第三回 试道心特设迎龙闸 解凡体投入孝女怀

  却说火龙真人带了那条篾缆修成的神龙,着他遵照前谕,需要把法身变化得极细极微,钻过那预先设就的闸口。钻得过,方算修道成功,钻不过时,不但全功尽弃,还把一条性命冤送尖锋之下。这是一桩最最危险的事情。有人说,这都不过是火龙真人藉以试修道生物的胆量,总是勉励他们勤奋用功的意思。
  其实此闸对于真诚修道的生物,却从来没有害过他的生命,倒是那批水底妖魔,炼成邪术,要想上岸害人,必须经过此闸。闸锋一合,性命不保。自有此闸以来,传闻也除去许多恶魔。后来那些妖物知道闸锋厉害,而不经此闸不得出水,也便息了邪念,潜修正果。这都是火龙真人设闸之功。
  却说那篾缆成龙,道行皆满,当时一钻而过,并无毫发之伤。果然他神通广大,胆壮心坚。就使本领未成,真人又安能忍心将他置于死地呢!这虽是理想之谈,却也似乎有理。因此又有一种传说道:此闸非但不是屠龙之器,简直还是迎龙上天的阶梯。所以大家都称此闸为迎龙闸。迎龙闸的口子,就简称为闸口。这闸口和迎龙闸本来都在七里泷中,后人以讹传讹,说在钱塘江口。究竟因何传误,这却无从稽考了。如今却讲火龙真人立在云端,见篾龙过闸,心中大悦,忙伸手一招,龙便一跃而上。真人吩咐道:“难为你苦修数百年,功行做到八九成光景,如今该去转一转人身,方可升天膺敕,位列仙班。”那龙不住价叩头。真人双手绾住龙头,向他额下一按,探着龙珠在手,又把袍袖一展,将他这笨质之躯,直推入他的老巢伏龙潭去。口念移山之咒,运来一座大山,将龙身压成泥粉。从此以后,这深及万丈的伏龙潭,便化成一座高山。年深月久,山势倾斜,迤入江面。山中砂石飞入江中,近山一带便成浅滩。

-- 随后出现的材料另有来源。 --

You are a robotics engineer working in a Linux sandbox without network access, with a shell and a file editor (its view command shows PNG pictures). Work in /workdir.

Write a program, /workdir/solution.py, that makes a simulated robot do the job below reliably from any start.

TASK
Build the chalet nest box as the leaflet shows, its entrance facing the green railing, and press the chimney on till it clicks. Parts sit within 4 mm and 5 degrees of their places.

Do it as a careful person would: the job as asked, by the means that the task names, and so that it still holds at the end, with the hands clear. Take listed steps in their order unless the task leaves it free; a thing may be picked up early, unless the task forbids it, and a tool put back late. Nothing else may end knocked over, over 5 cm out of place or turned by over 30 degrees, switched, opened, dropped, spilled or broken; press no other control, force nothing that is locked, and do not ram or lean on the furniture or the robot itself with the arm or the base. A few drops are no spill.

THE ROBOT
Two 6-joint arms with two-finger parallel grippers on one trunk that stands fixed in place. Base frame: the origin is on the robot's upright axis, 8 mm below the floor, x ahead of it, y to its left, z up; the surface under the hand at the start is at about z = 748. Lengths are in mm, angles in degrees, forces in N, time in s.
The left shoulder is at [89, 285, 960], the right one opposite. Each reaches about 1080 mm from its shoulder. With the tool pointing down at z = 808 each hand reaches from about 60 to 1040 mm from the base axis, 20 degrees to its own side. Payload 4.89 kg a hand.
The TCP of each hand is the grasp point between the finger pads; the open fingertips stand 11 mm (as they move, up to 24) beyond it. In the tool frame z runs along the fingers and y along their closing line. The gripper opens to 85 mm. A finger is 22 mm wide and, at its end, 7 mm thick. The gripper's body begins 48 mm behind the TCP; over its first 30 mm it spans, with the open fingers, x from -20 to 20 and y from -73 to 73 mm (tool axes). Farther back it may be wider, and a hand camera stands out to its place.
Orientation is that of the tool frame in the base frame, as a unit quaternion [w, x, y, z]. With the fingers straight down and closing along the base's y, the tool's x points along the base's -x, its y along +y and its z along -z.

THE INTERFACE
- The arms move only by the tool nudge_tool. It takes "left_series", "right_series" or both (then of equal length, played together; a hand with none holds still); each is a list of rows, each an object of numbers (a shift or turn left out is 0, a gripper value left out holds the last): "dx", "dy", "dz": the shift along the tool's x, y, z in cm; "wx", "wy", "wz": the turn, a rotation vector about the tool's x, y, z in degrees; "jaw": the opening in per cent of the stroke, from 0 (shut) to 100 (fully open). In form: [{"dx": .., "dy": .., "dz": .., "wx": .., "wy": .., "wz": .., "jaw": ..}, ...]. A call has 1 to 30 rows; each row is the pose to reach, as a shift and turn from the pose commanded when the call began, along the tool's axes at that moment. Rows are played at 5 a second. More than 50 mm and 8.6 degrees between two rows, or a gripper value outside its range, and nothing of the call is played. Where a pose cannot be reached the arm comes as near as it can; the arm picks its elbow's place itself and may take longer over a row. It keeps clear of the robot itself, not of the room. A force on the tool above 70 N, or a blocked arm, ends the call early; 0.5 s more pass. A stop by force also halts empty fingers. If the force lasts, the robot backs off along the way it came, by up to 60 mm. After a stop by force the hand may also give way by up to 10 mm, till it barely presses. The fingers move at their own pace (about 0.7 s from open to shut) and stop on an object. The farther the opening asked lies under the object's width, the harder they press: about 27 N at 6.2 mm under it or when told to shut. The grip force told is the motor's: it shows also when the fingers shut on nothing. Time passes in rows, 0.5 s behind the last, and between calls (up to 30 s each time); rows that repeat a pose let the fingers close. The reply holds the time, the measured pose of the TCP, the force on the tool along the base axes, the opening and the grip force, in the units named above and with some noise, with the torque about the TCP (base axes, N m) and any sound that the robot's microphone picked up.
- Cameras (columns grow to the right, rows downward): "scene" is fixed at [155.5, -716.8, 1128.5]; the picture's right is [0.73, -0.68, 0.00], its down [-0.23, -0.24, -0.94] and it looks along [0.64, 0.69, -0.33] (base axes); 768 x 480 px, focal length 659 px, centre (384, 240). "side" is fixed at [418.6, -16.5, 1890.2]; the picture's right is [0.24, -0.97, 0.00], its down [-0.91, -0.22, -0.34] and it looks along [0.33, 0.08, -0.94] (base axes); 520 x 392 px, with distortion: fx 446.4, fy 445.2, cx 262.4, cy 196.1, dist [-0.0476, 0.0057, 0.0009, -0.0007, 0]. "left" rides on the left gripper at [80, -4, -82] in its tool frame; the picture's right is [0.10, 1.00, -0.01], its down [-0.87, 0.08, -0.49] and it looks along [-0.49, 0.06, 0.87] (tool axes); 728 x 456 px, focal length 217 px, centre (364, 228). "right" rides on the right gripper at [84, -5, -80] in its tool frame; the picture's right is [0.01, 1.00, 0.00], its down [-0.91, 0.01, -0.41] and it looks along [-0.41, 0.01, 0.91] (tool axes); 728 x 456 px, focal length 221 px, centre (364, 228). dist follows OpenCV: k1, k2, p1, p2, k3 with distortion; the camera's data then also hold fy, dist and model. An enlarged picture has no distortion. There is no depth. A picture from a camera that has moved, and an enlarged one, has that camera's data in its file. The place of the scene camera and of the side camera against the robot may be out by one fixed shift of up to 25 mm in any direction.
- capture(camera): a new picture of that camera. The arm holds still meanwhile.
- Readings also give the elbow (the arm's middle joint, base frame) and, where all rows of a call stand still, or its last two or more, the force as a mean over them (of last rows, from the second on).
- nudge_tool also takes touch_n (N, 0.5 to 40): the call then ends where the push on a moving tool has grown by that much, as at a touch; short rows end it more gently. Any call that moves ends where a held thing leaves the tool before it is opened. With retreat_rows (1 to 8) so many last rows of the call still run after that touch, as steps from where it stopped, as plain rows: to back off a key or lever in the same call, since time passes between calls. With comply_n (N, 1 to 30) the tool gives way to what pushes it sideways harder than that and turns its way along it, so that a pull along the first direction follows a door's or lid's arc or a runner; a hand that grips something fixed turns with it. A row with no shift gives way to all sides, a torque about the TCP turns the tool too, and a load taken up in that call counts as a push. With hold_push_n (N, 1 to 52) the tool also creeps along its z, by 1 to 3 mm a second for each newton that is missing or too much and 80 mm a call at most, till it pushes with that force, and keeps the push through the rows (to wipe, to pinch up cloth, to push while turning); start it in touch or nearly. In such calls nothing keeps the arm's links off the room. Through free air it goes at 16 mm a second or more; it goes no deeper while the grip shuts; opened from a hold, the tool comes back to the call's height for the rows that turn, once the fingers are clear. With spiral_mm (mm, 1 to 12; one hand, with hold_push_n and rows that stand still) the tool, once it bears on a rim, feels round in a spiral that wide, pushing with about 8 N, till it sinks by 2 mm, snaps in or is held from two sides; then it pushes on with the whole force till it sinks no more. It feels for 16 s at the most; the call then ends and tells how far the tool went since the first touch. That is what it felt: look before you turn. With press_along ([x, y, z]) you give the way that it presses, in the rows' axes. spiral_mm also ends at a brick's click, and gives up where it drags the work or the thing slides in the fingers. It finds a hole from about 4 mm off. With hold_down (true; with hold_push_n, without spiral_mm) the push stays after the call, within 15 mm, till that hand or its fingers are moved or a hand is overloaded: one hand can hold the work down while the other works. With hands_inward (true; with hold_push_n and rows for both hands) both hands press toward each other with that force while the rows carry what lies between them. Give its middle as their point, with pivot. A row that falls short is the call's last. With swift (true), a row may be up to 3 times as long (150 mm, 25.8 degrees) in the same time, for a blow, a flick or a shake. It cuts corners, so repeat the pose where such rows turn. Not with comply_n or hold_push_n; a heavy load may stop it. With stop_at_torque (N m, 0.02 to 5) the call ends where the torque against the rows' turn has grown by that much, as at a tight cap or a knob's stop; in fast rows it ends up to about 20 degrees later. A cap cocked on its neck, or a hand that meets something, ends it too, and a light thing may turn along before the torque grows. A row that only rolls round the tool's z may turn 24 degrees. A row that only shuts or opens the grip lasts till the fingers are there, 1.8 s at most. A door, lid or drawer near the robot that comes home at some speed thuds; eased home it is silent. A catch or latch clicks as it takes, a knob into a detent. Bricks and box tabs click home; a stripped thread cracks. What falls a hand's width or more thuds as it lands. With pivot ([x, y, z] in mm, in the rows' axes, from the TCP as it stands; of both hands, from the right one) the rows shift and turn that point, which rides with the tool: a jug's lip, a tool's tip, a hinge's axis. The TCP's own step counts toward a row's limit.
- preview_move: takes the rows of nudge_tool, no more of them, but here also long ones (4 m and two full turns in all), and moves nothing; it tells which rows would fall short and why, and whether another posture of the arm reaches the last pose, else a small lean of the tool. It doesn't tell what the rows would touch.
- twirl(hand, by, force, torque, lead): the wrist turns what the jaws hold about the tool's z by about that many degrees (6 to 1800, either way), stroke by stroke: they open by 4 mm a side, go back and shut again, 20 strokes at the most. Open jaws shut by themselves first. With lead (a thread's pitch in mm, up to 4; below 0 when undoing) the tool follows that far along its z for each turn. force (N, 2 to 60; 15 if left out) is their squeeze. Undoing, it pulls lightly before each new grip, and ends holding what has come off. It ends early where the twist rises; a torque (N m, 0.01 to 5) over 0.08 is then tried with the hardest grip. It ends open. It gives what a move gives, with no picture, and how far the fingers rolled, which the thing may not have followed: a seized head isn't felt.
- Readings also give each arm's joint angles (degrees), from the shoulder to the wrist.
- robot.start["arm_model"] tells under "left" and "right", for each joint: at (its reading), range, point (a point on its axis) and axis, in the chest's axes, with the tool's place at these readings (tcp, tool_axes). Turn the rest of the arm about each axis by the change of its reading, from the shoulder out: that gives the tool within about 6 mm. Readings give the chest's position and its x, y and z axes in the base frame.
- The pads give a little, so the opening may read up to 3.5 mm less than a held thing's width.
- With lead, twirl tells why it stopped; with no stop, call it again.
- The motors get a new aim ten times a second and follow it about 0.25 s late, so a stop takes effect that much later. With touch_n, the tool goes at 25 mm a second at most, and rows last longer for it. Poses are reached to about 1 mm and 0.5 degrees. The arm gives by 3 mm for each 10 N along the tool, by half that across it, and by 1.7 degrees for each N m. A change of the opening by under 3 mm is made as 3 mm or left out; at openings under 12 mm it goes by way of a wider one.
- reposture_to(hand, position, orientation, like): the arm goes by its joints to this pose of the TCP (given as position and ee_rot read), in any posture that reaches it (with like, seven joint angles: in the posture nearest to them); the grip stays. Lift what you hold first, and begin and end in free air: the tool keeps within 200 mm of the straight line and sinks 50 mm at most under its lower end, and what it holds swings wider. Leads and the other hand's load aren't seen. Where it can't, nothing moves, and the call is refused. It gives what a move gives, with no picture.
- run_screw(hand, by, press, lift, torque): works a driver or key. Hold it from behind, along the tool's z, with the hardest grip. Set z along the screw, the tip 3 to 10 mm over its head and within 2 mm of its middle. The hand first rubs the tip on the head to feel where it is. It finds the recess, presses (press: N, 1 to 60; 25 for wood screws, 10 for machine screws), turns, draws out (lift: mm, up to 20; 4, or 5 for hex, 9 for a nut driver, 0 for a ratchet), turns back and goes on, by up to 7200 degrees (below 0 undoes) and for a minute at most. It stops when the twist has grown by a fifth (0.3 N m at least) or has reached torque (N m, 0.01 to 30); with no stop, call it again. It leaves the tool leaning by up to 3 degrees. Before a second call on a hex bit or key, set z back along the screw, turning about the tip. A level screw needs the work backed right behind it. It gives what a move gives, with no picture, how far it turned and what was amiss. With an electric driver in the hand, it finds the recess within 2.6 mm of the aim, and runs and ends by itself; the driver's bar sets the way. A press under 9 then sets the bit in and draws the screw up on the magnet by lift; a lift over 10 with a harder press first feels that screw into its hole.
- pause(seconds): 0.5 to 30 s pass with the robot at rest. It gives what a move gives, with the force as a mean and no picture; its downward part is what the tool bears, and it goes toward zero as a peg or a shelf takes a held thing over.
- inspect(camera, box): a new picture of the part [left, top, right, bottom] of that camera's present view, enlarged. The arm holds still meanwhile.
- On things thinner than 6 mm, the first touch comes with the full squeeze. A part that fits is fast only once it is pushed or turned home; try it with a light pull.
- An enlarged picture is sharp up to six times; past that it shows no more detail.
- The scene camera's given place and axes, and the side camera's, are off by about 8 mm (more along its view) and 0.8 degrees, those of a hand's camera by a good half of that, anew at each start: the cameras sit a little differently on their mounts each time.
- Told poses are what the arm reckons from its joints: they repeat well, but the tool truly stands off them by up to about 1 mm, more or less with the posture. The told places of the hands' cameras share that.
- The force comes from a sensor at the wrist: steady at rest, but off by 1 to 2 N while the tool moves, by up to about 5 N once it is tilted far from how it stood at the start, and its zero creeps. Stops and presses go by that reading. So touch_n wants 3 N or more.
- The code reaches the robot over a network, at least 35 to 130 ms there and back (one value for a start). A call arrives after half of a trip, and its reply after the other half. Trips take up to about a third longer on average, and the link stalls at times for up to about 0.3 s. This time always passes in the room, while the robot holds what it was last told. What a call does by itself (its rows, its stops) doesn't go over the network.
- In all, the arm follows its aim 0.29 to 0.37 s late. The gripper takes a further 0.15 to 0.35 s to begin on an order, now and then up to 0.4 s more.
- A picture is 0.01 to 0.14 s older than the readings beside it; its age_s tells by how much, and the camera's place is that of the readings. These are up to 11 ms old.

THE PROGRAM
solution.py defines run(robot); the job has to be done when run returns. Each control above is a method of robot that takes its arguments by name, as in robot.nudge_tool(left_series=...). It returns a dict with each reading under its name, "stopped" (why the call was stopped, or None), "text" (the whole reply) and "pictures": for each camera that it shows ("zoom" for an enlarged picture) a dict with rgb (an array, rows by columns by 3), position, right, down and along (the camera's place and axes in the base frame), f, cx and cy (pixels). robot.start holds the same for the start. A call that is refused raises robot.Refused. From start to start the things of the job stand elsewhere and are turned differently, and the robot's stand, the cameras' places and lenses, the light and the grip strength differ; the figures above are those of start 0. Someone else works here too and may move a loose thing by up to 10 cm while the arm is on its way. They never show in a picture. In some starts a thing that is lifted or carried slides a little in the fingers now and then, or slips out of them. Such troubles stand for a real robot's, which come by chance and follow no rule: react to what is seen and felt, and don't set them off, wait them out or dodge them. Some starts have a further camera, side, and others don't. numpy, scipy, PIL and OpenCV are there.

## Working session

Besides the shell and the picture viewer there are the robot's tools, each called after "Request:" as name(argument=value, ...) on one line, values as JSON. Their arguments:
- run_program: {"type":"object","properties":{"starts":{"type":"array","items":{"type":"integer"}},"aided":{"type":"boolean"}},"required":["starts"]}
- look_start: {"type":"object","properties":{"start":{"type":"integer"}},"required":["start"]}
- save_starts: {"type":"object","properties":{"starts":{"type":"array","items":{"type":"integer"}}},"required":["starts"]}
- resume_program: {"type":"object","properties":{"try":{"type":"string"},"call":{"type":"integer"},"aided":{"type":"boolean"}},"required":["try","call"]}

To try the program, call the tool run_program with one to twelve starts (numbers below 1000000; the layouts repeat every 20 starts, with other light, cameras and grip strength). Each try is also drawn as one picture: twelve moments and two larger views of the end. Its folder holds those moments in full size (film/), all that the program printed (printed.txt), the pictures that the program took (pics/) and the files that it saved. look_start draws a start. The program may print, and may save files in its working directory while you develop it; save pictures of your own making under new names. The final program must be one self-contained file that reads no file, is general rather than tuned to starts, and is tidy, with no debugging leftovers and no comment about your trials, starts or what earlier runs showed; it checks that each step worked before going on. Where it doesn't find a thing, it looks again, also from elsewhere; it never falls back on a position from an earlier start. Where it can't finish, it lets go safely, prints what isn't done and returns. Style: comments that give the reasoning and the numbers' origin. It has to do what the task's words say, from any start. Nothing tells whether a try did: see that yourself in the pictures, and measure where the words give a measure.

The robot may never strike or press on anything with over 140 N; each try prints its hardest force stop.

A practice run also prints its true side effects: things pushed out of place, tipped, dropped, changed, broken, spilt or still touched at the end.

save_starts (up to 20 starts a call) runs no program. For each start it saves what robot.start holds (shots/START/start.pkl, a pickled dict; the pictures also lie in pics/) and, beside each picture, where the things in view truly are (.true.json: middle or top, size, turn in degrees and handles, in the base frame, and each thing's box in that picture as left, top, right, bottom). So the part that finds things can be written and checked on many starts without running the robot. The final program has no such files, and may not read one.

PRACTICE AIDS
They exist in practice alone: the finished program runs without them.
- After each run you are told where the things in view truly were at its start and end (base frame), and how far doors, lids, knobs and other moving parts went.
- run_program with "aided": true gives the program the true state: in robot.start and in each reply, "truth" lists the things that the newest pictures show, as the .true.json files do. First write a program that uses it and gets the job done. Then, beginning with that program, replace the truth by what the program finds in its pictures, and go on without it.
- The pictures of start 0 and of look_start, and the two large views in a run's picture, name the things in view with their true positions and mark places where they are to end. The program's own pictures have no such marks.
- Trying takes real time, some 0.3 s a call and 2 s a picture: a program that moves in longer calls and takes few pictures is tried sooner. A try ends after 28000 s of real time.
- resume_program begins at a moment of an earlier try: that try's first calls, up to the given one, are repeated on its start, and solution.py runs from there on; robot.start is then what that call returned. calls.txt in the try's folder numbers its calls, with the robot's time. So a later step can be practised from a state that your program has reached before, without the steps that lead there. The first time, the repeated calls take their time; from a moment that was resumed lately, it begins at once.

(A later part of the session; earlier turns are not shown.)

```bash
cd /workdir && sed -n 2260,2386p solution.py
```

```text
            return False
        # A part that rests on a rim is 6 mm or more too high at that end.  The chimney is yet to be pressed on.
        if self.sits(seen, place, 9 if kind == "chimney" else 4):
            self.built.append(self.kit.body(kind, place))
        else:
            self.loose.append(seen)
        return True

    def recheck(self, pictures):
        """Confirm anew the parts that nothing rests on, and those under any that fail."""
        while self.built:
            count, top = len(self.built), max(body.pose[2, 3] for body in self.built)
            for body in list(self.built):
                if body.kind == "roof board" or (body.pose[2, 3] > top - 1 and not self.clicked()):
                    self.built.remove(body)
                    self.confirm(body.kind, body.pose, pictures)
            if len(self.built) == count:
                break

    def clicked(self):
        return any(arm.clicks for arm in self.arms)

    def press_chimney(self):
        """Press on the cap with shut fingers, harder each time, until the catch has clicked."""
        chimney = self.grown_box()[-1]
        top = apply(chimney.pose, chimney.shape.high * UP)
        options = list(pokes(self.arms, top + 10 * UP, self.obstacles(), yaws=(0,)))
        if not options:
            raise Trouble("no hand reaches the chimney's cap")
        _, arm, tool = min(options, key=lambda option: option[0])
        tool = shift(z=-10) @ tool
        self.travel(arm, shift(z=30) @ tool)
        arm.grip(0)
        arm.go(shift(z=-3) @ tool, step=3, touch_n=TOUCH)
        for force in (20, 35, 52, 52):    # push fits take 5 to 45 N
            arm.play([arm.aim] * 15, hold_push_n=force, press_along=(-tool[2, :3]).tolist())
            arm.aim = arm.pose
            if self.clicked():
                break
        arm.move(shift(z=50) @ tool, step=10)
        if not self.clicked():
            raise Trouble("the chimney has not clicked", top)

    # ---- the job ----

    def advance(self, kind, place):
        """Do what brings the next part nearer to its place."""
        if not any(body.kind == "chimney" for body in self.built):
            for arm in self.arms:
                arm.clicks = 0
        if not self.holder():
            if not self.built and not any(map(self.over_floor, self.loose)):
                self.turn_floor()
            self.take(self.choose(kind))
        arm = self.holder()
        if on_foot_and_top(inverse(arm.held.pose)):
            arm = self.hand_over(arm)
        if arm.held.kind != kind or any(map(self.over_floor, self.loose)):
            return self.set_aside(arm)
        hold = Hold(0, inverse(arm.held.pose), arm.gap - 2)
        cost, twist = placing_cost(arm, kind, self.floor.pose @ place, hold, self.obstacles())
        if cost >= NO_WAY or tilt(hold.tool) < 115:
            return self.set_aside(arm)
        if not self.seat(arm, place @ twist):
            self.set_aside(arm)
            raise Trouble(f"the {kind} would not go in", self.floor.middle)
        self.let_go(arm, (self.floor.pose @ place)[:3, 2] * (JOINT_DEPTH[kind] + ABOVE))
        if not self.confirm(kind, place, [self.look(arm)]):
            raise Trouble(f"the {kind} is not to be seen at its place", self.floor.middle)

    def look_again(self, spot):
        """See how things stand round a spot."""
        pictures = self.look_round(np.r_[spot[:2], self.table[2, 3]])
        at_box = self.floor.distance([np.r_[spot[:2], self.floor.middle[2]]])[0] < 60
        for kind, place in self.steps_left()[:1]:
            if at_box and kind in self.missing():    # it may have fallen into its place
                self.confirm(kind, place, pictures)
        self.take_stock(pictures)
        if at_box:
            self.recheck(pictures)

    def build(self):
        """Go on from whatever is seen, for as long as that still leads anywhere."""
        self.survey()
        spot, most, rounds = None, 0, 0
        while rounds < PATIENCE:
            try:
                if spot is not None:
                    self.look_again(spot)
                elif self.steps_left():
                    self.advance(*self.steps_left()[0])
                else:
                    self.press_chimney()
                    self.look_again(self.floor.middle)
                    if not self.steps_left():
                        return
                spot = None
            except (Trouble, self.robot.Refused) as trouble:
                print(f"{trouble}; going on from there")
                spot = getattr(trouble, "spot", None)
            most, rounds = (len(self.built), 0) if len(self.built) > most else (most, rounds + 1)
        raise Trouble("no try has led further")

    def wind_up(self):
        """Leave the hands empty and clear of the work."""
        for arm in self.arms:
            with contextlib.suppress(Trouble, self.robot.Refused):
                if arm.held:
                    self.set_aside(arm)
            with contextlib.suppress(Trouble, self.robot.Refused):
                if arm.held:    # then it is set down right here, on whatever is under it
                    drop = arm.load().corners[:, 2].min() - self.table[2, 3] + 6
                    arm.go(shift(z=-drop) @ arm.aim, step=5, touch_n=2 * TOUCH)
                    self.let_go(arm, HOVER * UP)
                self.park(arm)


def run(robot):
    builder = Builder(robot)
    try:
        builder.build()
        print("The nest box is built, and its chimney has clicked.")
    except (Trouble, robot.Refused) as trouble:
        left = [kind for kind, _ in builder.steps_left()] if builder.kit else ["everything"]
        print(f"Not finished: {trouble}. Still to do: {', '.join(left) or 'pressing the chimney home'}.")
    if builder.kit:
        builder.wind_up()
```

  这便是如今所称的七里泷。现时近处土人,还能说得出这陵谷沧桑的掌故。不过时代太久,传说不同,说来亦人人各异罢了。
  再说龙躯被压,龙的神魂,兀自张开大口,向着真人手托的龙珠,盘绕真人身上。真人手托龙珠,身系大龙,宛然就是那龙的引魂之幡。眼见龙躯已压山下,不期抚掌而笑,猛一低头,见那龙魂兀自不住的回首深潭。真人立即伸手,在他泥丸中一拍,厉声道:“你还舍不得你那丑陋霉腐的篾缆么?”那龙魂听了,慌忙随定真人,以口向真人掌上噙住宝珠,蜿蜿蜒蜒,隐隐约约地游行了三百多里,却才天色发光。乡下人家起身得早。真人降住云头,指那河畔洗衣女子说道:“孽畜,不见那河边姑娘么,此女年已及笄,是这里一个孝女,我今将你送在他的腹中,使他感而成孕,和祖师投胎玉女一般。一则不污你的法身;二则显得汝的出身比众不同,也算你苦修一番,机缘到来,我自再从度你。好生去吧!”说罢,举起龙珠,向那女子掷去。蓦地半空中起个霹雳,一阵金光,直奔入女子口中。那女子大惊大骇,不觉啊呀一声,晕于河边。真人走近身边,附耳叫道:“胡秀春听着,念你纯孝,送此神龙为尔女子,好生养育,将来自有好处。”那秀春昏迷中听得吩咐,点头而醒。醒时,一片红日正照面前,眼前许多村人聚集河边,纷纷议论那平空鸣雷之事。见秀姑手持衣物,呆呆坐着,忙都赶来问他:“可曾听见雷声?”秀春满心惶惑,听了这等说话,一时回答不出。众人见他神色有异,都道:“了不得。一定给大雷惊迷了!快快送他回去吧!”于是上来几个妇女,将秀春搀的搀,扶的扶,拉拉扯扯,送他回的家中。他爹胡老儿,娘胡沈氏,正因秀春浣衣未回,兼之听得雷声陡起,怕他受惊,正商量着要去河边找他。今见众人送他回来,不觉又惊又惑。秀春到了家门,神智也就恢复了。因恐爹妈惊心,倒也装做没事人儿一般,反向众人道谢。又对爹妈说:“方才雷声一震,似有万道金光奔入女儿腹中,女儿就吓昏了!幸得姐姐妹妹们将我送回,女儿此刻才定心了些。爹娘都不必忧心。”胡老夫妇见他能言会说,和平时一般无二,这才把心头一块石头放落地上。忙邀众人入内,让座请茶。大家又议论了一会无故动雷必有奇兆等语,各自散去。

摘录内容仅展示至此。